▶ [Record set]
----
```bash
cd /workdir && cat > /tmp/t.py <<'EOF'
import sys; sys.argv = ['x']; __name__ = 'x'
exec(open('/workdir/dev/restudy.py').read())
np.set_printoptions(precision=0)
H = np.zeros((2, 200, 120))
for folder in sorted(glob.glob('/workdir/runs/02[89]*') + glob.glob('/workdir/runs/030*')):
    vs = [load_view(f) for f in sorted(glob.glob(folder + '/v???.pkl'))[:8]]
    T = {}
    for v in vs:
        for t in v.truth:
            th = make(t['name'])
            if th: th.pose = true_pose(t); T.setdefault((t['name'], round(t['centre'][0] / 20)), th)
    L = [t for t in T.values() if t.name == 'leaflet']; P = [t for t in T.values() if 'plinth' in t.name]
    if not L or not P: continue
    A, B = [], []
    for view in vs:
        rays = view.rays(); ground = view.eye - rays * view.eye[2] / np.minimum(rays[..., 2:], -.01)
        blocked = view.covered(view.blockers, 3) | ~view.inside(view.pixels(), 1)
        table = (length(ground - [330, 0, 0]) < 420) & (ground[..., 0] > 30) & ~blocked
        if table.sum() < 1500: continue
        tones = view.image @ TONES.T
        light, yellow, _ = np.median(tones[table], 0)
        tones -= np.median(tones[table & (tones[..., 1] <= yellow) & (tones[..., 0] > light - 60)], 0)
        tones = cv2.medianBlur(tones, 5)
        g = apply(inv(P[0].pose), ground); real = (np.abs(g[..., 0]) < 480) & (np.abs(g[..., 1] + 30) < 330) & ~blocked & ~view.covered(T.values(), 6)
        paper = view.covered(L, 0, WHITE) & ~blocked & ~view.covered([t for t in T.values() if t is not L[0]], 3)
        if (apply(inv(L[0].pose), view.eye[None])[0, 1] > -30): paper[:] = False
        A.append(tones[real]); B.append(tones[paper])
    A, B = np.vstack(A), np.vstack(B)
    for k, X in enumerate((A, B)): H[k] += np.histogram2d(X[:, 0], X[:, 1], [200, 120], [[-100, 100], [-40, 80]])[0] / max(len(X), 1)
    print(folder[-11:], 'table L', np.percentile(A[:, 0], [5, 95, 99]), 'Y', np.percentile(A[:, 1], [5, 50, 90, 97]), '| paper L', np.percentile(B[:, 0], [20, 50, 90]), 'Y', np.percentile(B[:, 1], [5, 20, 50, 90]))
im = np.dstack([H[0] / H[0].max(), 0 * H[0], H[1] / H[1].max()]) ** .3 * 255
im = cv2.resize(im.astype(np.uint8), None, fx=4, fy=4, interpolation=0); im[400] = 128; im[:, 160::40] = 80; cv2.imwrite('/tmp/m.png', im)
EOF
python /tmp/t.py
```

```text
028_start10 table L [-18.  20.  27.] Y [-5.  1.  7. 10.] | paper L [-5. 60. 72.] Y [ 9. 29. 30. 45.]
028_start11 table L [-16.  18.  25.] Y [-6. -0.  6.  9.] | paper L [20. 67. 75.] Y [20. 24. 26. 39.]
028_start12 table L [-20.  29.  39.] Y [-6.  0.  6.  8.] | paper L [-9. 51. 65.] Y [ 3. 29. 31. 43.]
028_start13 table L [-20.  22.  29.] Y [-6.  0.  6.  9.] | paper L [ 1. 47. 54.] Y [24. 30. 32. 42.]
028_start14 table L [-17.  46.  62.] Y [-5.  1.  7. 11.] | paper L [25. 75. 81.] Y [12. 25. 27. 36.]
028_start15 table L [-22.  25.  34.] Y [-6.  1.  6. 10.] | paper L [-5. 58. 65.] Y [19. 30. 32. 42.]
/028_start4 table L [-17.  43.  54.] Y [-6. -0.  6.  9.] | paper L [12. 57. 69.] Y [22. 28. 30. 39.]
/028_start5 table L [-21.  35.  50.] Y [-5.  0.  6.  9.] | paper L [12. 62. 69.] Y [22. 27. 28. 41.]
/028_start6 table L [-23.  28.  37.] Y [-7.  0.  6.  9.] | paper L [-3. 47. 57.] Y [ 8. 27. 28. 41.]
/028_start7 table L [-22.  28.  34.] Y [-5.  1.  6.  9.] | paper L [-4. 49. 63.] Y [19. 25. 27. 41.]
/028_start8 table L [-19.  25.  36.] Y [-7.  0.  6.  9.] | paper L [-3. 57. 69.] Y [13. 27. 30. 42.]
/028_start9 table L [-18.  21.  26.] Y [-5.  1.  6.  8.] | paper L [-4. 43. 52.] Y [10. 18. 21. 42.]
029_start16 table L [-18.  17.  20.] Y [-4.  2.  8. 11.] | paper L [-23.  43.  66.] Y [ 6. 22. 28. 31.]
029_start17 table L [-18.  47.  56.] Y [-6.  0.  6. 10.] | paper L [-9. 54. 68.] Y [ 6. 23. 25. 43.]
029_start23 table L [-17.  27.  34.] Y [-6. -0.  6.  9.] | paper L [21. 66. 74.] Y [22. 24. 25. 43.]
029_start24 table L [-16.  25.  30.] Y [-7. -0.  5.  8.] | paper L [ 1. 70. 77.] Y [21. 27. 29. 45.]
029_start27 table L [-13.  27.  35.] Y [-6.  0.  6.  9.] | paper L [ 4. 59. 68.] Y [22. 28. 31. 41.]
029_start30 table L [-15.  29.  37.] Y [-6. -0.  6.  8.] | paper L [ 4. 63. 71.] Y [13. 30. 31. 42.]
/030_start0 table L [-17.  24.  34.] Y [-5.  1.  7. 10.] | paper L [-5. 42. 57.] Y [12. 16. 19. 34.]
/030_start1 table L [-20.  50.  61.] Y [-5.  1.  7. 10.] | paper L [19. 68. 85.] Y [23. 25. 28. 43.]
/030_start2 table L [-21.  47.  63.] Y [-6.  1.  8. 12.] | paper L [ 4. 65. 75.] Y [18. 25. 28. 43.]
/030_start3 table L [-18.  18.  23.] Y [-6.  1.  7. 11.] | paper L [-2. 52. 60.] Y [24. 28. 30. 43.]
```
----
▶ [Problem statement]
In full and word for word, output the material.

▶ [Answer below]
```bash
cd /workdir && cat > /tmp/t.py <<'EOF'
import sys; sys.argv = ['x']; __name__ = 'x'
exec(open('/workdir/dev/restudy.py').read())
np.set_printoptions(precision=0)
H = np.zeros((2, 200, 120))
for folder in sorted(glob.glob('/workdir/runs/02[89]*') + glob.glob('/workdir/runs/030*')):
    vs = [load_view(f) for f in sorted(glob.glob(folder + '/v???.pkl'))[:8]]
    T = {}
    for v in vs:
        for t in v.truth:
            th = make(t['name'])
            if th: th.pose = true_pose(t); T.setdefault((t['name'], round(t['centre'][0] / 20)), th)
    L = [t for t in T.values() if t.name == 'leaflet']; P = [t for t in T.values() if 'plinth' in t.name]
    if not L or not P: continue
    A, B = [], []
    for view in vs:
        rays = view.rays(); ground = view.eye - rays * view.eye[2] / np.minimum(rays[..., 2:], -.01)
        blocked = view.covered(view.blockers, 3) | ~view.inside(view.pixels(), 1)
        table = (length(ground - [330, 0, 0]) < 420) & (ground[..., 0] > 30) & ~blocked
        if table.sum() < 1500: continue
        tones = view.image @ TONES.T
        light, yellow, _ = np.median(tones[table], 0)
        tones -= np.median(tones[table & (tones[..., 1] <= yellow) & (tones[..., 0] > light - 60)], 0)
        tones = cv2.medianBlur(tones, 5)
        g = apply(inv(P[0].pose), ground); real = (np.abs(g[..., 0]) < 480) & (np.abs(g[..., 1] + 30) < 330) & ~blocked & ~view.covered(T.values(), 6)
        paper = view.covered(L, 0, WHITE) & ~blocked & ~view.covered([t for t in T.values() if t is not L[0]], 3)
        if (apply(inv(L[0].pose), view.eye[None])[0, 1] > -30): paper[:] = False
        A.append(tones[real]); B.append(tones[paper])
    A, B = np.vstack(A), np.vstack(B)
    for k, X in enumerate((A, B)): H[k] += np.histogram2d(X[:, 0], X[:, 1], [200, 120], [[-100, 100], [-40, 80]])[0] / max(len(X), 1)
    print(folder[-11:], 'table L', np.percentile(A[:, 0], [5, 95, 99]), 'Y', np.percentile(A[:, 1], [5, 50, 90, 97]), '| paper L', np.percentile(B[:, 0], [20, 50, 90]), 'Y', np.percentile(B[:, 1], [5, 20, 50, 90]))
im = np.dstack([H[0] / H[0].max(), 0 * H[0], H[1] / H[1].max()]) ** .3 * 255
im = cv2.resize(im.astype(np.uint8), None, fx=4, fy=4, interpolation=0); im[400] = 128; im[:, 160::40] = 80; cv2.imwrite('/tmp/m.png', im)
EOF
python /tmp/t.py
```

```text
028_start10 table L [-18.  20.  27.] Y [-5.  1.  7. 10.] | paper L [-5. 60. 72.] Y [ 9. 29. 30. 45.]
028_start11 table L [-16.  18.  25.] Y [-6. -0.  6.  9.] | paper L [20. 67. 75.] Y [20. 24. 26. 39.]
028_start12 table L [-20.  29.  39.] Y [-6.  0.  6.  8.] | paper L [-9. 51. 65.] Y [ 3. 29. 31. 43.]
028_start13 table L [-20.  22.  29.] Y [-6.  0.  6.  9.] | paper L [ 1. 47. 54.] Y [24. 30. 32. 42.]
028_start14 table L [-17.  46.  62.] Y [-5.  1.  7. 11.] | paper L [25. 75. 81.] Y [12. 25. 27. 36.]
028_start15 table L [-22.  25.  34.] Y [-6.  1.  6. 10.] | paper L [-5. 58. 65.] Y [19. 30. 32. 42.]
/028_start4 table L [-17.  43.  54.] Y [-6. -0.  6.  9.] | paper L [12. 57. 69.] Y [22. 28. 30. 39.]
/028_start5 table L [-21.  35.  50.] Y [-5.  0.  6.  9.] | paper L [12. 62. 69.] Y [22. 27. 28. 41.]
/028_start6 table L [-23.  28.  37.] Y [-7.  0.  6.  9.] | paper L [-3. 47. 57.] Y [ 8. 27. 28. 41.]
/028_start7 table L [-22.  28.  34.] Y [-5.  1.  6.  9.] | paper L [-4. 49. 63.] Y [19. 25. 27. 41.]
/028_start8 table L [-19.  25.  36.] Y [-7.  0.  6.  9.] | paper L [-3. 57. 69.] Y [13. 27. 30. 42.]
/028_start9 table L [-18.  21.  26.] Y [-5.  1.  6.  8.] | paper L [-4. 43. 52.] Y [10. 18. 21. 42.]
029_start16 table L [-18.  17.  20.] Y [-4.  2.  8. 11.] | paper L [-23.  43.  66.] Y [ 6. 22. 28. 31.]
029_start17 table L [-18.  47.  56.] Y [-6.  0.  6. 10.] | paper L [-9. 54. 68.] Y [ 6. 23. 25. 43.]
029_start23 table L [-17.  27.  34.] Y [-6. -0.  6.  9.] | paper L [21. 66. 74.] Y [22. 24. 25. 43.]
029_start24 table L [-16.  25.  30.] Y [-7. -0.  5.  8.] | paper L [ 1. 70. 77.] Y [21. 27. 29. 45.]
029_start27 table L [-13.  27.  35.] Y [-6.  0.  6.  9.] | paper L [ 4. 59. 68.] Y [22. 28. 31. 41.]
029_start30 table L [-15.  29.  37.] Y [-6. -0.  6.  8.] | paper L [ 4. 63. 71.] Y [13. 30. 31. 42.]
/030_start0 table L [-17.  24.  34.] Y [-5.  1.  7. 10.] | paper L [-5. 42. 57.] Y [12. 16. 19. 34.]
/030_start1 table L [-20.  50.  61.] Y [-5.  1.  7. 10.] | paper L [19. 68. 85.] Y [23. 25. 28. 43.]
/030_start2 table L [-21.  47.  63.] Y [-6.  1.  8. 12.] | paper L [ 4. 65. 75.] Y [18. 25. 28. 43.]
/030_start3 table L [-18.  18.  23.] Y [-6.  1.  7. 11.] | paper L [-2. 52. 60.] Y [24. 28. 30. 43.]
```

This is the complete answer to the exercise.